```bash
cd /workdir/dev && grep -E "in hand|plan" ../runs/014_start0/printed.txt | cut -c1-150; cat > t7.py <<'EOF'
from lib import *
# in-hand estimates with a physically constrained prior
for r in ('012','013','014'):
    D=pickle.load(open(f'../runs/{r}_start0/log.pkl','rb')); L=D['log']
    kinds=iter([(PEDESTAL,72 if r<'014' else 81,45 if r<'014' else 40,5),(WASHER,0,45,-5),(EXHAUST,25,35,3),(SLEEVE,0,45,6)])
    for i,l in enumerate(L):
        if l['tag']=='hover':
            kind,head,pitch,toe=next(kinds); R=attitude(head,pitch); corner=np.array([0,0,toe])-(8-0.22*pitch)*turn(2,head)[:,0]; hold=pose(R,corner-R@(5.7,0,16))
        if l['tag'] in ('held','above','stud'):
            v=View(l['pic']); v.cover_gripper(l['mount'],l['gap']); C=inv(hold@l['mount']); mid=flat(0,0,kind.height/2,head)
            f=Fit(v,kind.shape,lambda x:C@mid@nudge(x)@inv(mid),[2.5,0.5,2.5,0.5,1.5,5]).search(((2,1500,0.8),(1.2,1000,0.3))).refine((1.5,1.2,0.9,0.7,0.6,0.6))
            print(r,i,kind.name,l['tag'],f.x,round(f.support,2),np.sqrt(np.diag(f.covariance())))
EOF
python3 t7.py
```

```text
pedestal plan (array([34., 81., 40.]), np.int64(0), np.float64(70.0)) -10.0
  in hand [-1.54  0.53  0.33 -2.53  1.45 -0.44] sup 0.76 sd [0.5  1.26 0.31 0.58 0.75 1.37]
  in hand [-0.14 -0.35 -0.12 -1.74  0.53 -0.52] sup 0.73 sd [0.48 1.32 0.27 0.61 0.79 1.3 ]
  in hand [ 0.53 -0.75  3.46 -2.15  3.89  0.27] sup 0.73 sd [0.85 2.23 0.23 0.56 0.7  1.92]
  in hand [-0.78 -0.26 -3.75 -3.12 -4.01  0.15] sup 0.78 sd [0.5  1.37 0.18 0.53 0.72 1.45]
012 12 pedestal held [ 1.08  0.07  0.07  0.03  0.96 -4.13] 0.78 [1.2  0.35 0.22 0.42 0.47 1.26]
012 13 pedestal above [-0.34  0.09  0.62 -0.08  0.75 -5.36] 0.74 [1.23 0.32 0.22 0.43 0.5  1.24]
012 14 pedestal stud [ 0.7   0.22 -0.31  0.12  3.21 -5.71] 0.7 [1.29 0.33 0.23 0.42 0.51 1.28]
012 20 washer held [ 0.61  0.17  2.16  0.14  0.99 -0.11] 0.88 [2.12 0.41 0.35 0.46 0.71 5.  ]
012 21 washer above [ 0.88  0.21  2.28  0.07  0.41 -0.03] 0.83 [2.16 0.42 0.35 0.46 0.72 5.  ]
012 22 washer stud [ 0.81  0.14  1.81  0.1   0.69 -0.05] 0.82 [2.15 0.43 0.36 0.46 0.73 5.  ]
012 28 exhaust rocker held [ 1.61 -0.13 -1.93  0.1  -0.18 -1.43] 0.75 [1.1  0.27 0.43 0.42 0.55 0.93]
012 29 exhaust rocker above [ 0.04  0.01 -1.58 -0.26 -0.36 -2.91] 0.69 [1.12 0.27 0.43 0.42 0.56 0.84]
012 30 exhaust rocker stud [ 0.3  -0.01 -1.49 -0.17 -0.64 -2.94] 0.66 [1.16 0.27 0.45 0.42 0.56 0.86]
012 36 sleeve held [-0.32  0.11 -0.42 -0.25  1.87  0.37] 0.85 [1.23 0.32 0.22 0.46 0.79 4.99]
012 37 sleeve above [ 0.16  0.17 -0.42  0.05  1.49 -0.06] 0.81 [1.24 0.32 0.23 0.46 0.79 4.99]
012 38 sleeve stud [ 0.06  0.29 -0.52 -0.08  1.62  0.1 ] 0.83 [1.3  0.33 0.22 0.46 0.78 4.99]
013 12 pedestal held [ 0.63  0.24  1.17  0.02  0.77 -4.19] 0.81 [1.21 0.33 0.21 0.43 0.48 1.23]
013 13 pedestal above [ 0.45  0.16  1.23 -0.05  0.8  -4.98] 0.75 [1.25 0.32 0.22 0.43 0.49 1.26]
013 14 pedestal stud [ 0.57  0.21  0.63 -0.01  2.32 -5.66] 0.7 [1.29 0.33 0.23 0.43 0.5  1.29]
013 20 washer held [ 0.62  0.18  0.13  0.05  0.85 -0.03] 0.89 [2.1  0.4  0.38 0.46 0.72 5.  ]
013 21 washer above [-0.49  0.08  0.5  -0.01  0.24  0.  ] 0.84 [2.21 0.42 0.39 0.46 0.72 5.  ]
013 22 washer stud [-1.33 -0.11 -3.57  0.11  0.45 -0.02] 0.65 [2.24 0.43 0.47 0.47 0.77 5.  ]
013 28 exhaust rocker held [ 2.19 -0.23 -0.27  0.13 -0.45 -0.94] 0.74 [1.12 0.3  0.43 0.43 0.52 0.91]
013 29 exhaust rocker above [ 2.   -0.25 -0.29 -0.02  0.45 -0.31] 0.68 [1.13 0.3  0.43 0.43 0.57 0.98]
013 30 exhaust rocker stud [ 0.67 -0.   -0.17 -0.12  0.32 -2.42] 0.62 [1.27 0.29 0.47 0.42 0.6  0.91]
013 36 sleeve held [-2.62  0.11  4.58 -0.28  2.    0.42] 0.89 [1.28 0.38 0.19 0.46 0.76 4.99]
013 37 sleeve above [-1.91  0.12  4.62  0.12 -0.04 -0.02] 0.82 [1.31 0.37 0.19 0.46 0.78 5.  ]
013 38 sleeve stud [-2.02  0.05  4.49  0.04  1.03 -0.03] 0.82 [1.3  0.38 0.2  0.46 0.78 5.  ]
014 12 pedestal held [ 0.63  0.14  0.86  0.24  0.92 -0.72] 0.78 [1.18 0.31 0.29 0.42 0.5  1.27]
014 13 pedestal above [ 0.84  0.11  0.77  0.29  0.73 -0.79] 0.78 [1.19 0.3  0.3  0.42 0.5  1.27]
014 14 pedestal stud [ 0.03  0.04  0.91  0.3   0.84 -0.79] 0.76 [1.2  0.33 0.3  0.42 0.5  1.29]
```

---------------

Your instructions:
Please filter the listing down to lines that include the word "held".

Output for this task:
        if l['tag'] in ('held','above','stud'):
012 12 pedestal held [ 1.08  0.07  0.07  0.03  0.96 -4.13] 0.78 [1.2  0.35 0.22 0.42 0.47 1.26]
012 20 washer held [ 0.61  0.17  2.16  0.14  0.99 -0.11] 0.88 [2.12 0.41 0.35 0.46 0.71 5.  ]
012 28 exhaust rocker held [ 1.61 -0.13 -1.93  0.1  -0.18 -1.43] 0.75 [1.1  0.27 0.43 0.42 0.55 0.93]
012 36 sleeve held [-0.32  0.11 -0.42 -0.25  1.87  0.37] 0.85 [1.23 0.32 0.22 0.46 0.79 4.99]
013 12 pedestal held [ 0.63  0.24  1.17  0.02  0.77 -4.19] 0.81 [1.21 0.33 0.21 0.43 0.48 1.23]
013 20 washer held [ 0.62  0.18  0.13  0.05  0.85 -0.03] 0.89 [2.1  0.4  0.38 0.46 0.72 5.  ]
013 28 exhaust rocker held [ 2.19 -0.23 -0.27  0.13 -0.45 -0.94] 0.74 [1.12 0.3  0.43 0.43 0.52 0.91]
013 36 sleeve held [-2.62  0.11  4.58 -0.28  2.    0.42] 0.89 [1.28 0.38 0.19 0.46 0.76 4.99]
014 12 pedestal held [ 0.63  0.14  0.86  0.24  0.92 -0.72] 0.78 [1.18 0.31 0.29 0.42 0.5  1.27]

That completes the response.